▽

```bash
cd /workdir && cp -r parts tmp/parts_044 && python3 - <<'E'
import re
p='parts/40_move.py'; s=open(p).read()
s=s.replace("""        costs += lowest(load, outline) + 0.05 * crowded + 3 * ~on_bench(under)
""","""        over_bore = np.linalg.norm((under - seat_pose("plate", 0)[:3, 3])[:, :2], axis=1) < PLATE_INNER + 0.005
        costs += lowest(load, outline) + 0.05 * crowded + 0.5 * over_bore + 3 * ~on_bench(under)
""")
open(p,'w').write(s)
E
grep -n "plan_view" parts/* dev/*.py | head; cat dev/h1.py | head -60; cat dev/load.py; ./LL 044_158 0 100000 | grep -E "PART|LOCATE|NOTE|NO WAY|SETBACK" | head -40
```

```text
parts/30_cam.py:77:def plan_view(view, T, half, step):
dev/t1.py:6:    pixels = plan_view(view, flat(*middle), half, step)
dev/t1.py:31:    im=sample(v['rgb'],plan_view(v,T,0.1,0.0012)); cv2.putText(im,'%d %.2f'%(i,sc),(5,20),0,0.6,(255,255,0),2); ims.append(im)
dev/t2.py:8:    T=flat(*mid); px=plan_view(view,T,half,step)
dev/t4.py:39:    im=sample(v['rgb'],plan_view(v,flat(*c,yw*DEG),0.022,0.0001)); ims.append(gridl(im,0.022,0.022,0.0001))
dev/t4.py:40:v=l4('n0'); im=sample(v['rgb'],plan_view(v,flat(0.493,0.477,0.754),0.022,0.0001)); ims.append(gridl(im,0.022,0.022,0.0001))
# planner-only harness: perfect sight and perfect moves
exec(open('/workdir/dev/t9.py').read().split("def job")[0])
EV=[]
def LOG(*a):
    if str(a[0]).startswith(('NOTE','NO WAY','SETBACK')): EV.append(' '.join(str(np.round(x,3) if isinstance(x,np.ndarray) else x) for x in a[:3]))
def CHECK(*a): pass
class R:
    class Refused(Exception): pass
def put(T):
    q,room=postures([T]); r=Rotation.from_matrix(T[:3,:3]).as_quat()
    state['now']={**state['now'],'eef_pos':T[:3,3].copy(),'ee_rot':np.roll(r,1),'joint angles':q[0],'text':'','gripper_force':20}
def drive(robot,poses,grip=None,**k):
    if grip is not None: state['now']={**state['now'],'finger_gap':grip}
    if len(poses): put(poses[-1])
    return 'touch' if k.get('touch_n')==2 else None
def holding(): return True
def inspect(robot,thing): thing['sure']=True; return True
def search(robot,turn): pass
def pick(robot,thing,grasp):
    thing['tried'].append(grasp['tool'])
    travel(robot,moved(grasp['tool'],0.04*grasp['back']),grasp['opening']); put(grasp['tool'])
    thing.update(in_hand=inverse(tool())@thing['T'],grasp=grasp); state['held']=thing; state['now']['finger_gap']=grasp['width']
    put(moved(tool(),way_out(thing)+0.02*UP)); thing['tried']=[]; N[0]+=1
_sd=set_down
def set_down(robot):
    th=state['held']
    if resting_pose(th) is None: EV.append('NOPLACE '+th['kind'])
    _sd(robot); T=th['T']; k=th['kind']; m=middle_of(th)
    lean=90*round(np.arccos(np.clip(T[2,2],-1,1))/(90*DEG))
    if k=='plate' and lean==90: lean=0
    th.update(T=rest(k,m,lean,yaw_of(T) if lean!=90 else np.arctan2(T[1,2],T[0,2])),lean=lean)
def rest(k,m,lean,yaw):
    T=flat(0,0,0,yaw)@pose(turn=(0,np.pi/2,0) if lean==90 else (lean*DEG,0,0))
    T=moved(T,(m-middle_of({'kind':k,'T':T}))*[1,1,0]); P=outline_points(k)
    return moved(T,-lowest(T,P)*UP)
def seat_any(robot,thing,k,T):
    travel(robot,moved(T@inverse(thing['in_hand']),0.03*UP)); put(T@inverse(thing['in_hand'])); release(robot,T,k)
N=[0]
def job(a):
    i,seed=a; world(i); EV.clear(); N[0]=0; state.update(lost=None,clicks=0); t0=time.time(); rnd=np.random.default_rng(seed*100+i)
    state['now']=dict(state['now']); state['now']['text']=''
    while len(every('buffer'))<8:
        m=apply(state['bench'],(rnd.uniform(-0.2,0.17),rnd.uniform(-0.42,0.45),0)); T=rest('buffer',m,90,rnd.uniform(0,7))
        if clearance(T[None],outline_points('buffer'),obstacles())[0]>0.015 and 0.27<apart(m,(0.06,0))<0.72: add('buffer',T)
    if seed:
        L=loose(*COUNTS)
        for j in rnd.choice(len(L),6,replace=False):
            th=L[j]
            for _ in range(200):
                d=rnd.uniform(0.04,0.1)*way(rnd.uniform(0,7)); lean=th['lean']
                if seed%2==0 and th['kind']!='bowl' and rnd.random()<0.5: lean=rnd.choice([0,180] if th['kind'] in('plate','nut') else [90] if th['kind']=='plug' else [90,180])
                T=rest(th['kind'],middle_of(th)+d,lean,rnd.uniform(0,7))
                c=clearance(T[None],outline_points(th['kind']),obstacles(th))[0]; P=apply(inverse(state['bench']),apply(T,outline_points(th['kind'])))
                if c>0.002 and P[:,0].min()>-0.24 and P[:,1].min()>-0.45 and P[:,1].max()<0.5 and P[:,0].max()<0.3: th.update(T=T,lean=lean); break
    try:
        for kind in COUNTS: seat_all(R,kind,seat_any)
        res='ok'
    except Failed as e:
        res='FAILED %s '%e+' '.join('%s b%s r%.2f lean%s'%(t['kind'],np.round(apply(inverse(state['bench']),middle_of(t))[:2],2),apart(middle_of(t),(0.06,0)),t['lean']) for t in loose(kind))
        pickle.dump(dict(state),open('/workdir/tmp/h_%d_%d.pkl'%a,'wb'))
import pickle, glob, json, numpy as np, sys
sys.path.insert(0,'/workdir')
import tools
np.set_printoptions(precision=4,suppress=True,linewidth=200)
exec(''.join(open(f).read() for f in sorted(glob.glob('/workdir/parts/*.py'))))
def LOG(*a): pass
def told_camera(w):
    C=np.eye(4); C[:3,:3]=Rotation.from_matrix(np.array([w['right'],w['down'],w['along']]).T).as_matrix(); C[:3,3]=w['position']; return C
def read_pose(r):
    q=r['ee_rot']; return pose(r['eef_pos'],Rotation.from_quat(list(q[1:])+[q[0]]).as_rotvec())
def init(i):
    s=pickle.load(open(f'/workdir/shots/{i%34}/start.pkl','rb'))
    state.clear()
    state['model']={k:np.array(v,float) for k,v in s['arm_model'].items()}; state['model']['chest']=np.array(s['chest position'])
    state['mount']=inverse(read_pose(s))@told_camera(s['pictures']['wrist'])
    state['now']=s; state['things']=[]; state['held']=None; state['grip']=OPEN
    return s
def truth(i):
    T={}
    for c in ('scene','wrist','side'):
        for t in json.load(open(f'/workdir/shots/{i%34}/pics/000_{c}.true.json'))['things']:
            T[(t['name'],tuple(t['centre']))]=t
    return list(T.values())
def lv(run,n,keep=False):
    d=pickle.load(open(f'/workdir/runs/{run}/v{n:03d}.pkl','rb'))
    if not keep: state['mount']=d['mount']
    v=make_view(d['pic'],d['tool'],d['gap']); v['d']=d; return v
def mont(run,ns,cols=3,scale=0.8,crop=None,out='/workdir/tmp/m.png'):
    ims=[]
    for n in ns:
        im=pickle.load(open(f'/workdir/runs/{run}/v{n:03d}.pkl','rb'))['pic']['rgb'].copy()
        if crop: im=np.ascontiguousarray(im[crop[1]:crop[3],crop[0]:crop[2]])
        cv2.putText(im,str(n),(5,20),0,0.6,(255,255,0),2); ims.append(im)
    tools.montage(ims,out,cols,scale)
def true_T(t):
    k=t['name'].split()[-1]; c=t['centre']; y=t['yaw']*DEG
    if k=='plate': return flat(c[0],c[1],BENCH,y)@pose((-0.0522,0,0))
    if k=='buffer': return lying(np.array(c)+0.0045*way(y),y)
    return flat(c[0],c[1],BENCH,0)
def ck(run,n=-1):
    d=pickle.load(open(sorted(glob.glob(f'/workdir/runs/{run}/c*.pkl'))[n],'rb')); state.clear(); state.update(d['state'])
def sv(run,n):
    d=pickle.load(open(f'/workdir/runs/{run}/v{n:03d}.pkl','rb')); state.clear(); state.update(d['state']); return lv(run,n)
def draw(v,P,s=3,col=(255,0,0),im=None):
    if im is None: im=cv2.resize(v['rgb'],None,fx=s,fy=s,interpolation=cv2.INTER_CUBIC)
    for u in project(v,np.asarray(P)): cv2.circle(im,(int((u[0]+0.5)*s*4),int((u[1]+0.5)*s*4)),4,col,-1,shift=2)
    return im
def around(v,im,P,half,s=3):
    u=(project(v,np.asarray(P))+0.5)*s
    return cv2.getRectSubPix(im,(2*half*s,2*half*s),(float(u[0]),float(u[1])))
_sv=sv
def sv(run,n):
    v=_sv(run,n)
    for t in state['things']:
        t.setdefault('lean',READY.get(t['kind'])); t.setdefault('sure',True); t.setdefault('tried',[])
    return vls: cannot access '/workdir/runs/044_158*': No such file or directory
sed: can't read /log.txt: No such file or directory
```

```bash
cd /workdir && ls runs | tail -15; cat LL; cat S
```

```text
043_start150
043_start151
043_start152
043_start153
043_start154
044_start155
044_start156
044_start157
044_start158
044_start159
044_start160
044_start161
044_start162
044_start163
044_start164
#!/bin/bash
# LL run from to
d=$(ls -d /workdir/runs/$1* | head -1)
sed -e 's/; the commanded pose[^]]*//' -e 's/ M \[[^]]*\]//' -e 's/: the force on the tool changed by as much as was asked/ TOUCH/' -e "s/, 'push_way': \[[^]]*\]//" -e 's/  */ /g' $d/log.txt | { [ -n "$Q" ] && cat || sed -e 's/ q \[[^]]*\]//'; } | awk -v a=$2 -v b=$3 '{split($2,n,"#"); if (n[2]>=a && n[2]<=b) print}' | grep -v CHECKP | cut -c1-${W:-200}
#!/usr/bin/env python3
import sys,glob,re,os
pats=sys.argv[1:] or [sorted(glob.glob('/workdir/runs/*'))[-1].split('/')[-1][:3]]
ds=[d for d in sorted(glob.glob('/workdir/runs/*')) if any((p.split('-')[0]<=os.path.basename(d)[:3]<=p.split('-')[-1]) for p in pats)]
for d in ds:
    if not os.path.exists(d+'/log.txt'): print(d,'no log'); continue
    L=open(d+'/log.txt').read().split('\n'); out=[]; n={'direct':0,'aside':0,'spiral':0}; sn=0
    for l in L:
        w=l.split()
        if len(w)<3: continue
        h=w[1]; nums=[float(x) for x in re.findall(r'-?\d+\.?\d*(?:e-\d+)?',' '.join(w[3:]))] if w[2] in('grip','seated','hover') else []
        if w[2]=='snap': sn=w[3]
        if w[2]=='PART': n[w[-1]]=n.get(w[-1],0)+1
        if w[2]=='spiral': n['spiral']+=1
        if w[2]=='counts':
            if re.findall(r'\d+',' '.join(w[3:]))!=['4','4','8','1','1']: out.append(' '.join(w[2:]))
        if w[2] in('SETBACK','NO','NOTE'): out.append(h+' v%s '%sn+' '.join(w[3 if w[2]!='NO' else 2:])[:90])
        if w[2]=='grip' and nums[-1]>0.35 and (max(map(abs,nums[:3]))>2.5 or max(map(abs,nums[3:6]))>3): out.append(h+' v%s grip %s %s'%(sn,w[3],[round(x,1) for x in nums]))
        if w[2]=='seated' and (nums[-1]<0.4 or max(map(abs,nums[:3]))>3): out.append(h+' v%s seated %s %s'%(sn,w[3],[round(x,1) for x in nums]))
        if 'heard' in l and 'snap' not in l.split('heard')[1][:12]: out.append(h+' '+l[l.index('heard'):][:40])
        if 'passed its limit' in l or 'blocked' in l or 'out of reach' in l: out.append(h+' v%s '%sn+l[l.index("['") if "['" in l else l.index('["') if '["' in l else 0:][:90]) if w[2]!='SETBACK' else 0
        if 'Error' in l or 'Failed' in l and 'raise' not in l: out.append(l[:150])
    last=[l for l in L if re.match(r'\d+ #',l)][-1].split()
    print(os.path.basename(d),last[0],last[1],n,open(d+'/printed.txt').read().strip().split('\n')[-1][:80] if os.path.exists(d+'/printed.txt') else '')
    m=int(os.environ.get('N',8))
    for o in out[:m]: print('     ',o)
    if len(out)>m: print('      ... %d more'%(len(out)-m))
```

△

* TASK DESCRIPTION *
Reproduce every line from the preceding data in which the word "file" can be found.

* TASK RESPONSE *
    return vls: cannot access '/workdir/runs/044_158*': No such file or directory
sed: can't read /log.txt: No such file or directory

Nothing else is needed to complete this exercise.